20 bit address of 0x82300045 is 0x82345
Splitting 20 bit address into two parts - 0x8234(segment address):0x0005(offset value)
Then, the segment offset value pair for 0x82300045 is 0x8234:0x0005

Similarly, 20 bit address of 0x82300145 is 0x82345
Splitting 20 bit address into two parts - 0x8234(segment address):0x0005(offset value)
Then, the segment offset value for 0x82200145 is 0x8234:0x0005

So, the normalized value for 0x82300045 and 0x82200145 is 0x82340005

Now, if you check whether ptr1 is equal to ptr2, the result would be positive.  Because, the normalized value for both 0x82300045 and 0x82200145 is 0x82340005(32 bit address). The same is applicable(32 bit comparison) for other conditional operators too.
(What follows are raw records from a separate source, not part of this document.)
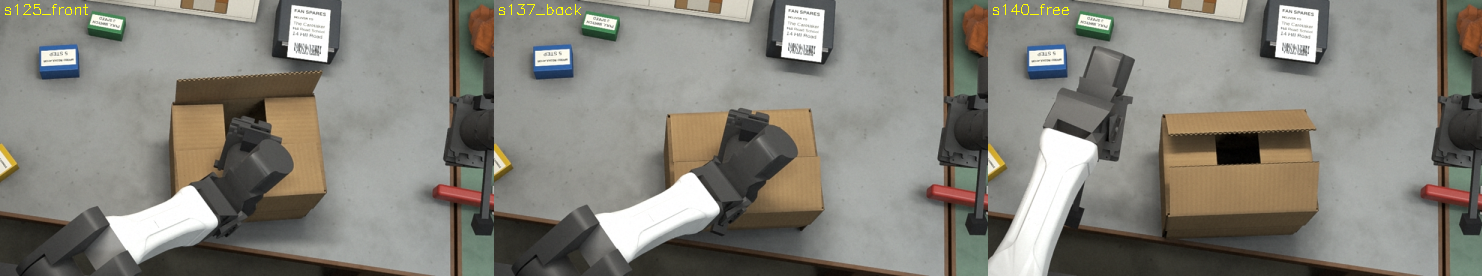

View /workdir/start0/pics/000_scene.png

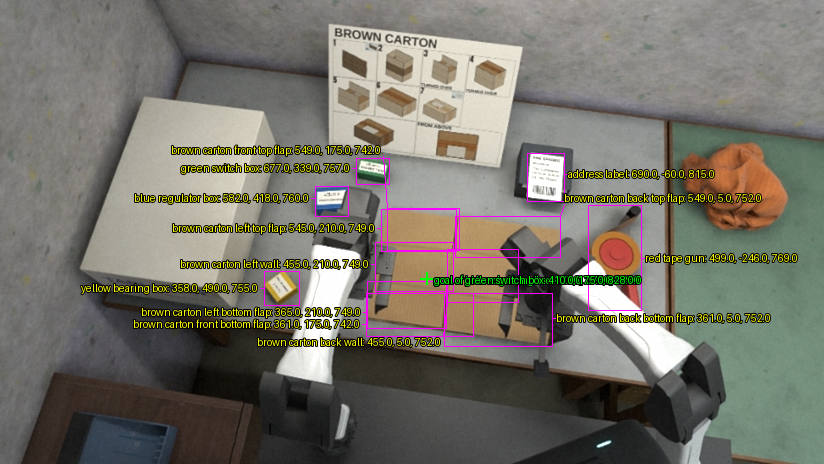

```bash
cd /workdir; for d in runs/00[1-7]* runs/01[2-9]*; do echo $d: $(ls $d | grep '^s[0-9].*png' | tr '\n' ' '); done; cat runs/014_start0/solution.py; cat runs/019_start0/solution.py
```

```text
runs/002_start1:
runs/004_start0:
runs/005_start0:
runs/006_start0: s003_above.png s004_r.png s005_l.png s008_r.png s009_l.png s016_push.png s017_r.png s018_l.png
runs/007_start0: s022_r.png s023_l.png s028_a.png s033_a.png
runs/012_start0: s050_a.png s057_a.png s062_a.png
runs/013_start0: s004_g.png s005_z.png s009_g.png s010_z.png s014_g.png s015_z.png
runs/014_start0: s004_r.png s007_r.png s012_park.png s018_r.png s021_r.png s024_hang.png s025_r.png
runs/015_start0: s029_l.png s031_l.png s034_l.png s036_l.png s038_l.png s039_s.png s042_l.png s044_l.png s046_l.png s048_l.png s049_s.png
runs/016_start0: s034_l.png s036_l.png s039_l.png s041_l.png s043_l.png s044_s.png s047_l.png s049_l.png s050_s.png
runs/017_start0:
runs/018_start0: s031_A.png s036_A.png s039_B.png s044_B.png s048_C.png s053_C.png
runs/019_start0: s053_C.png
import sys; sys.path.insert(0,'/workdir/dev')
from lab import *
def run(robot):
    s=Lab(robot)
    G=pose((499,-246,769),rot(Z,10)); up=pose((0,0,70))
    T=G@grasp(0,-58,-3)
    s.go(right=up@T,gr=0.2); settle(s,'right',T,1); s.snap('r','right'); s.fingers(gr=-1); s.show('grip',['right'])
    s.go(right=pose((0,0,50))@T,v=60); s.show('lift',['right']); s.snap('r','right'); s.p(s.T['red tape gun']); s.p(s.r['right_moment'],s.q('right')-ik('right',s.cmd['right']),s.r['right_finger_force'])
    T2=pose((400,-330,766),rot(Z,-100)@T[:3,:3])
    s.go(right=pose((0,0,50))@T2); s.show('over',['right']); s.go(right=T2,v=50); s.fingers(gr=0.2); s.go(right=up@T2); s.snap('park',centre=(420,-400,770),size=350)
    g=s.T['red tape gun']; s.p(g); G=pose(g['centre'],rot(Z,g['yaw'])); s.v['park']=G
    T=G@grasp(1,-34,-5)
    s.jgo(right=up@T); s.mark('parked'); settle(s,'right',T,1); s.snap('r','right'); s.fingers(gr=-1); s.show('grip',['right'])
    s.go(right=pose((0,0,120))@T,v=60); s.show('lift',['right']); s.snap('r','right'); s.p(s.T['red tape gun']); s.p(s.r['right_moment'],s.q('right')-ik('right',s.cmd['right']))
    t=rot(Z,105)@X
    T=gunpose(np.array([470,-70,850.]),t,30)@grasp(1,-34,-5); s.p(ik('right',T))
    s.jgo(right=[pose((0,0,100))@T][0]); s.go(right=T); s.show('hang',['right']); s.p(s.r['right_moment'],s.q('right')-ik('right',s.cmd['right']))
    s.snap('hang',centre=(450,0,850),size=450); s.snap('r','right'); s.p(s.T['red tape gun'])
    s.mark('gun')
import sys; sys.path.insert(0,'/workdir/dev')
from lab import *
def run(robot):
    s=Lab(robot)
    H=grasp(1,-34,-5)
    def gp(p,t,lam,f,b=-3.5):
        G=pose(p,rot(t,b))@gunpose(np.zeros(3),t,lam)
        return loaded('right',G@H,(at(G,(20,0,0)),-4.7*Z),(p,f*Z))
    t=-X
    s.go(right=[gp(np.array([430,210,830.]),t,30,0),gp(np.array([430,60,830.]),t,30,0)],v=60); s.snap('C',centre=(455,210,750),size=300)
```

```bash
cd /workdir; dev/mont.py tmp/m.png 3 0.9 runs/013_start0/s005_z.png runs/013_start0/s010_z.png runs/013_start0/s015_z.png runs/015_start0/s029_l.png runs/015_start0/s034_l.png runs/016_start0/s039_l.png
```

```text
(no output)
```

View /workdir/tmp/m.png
In huge pointer, most of the address part is available in segment address.  Whereas, offset has only 4 bit information(ie) offset will have any value from 0 to 0xF.  In our case, offset is 0x0005.  This resolves the limitation of far pointer.


  #include <stdio.h>
  int main() {
      char huge *ptr1 = (char huge *)0x82340015;
      char huge *ptr2 = (char huge *)0x82350005;
      printf("Size of huge pointer is %d\n", sizeof(ptr1));
      if (ptr1 == ptr2)
           printf("ptr1 and ptr2 are same!!\n");
      else
           printf("ptr1 and ptr2 are not same!!\n");
      if (ptr1 <= ptr2)
           printf("ptr1 is less than or equal to ptr2!!\n");
      else
           printf("ptr2 is less than ptr1!!\n");
      return 0;
  }



  Output:
  Size of huge pointer is 4
  ptr1 and ptr2 are not same!!
  ptr1 is less than or equal to ptr2!!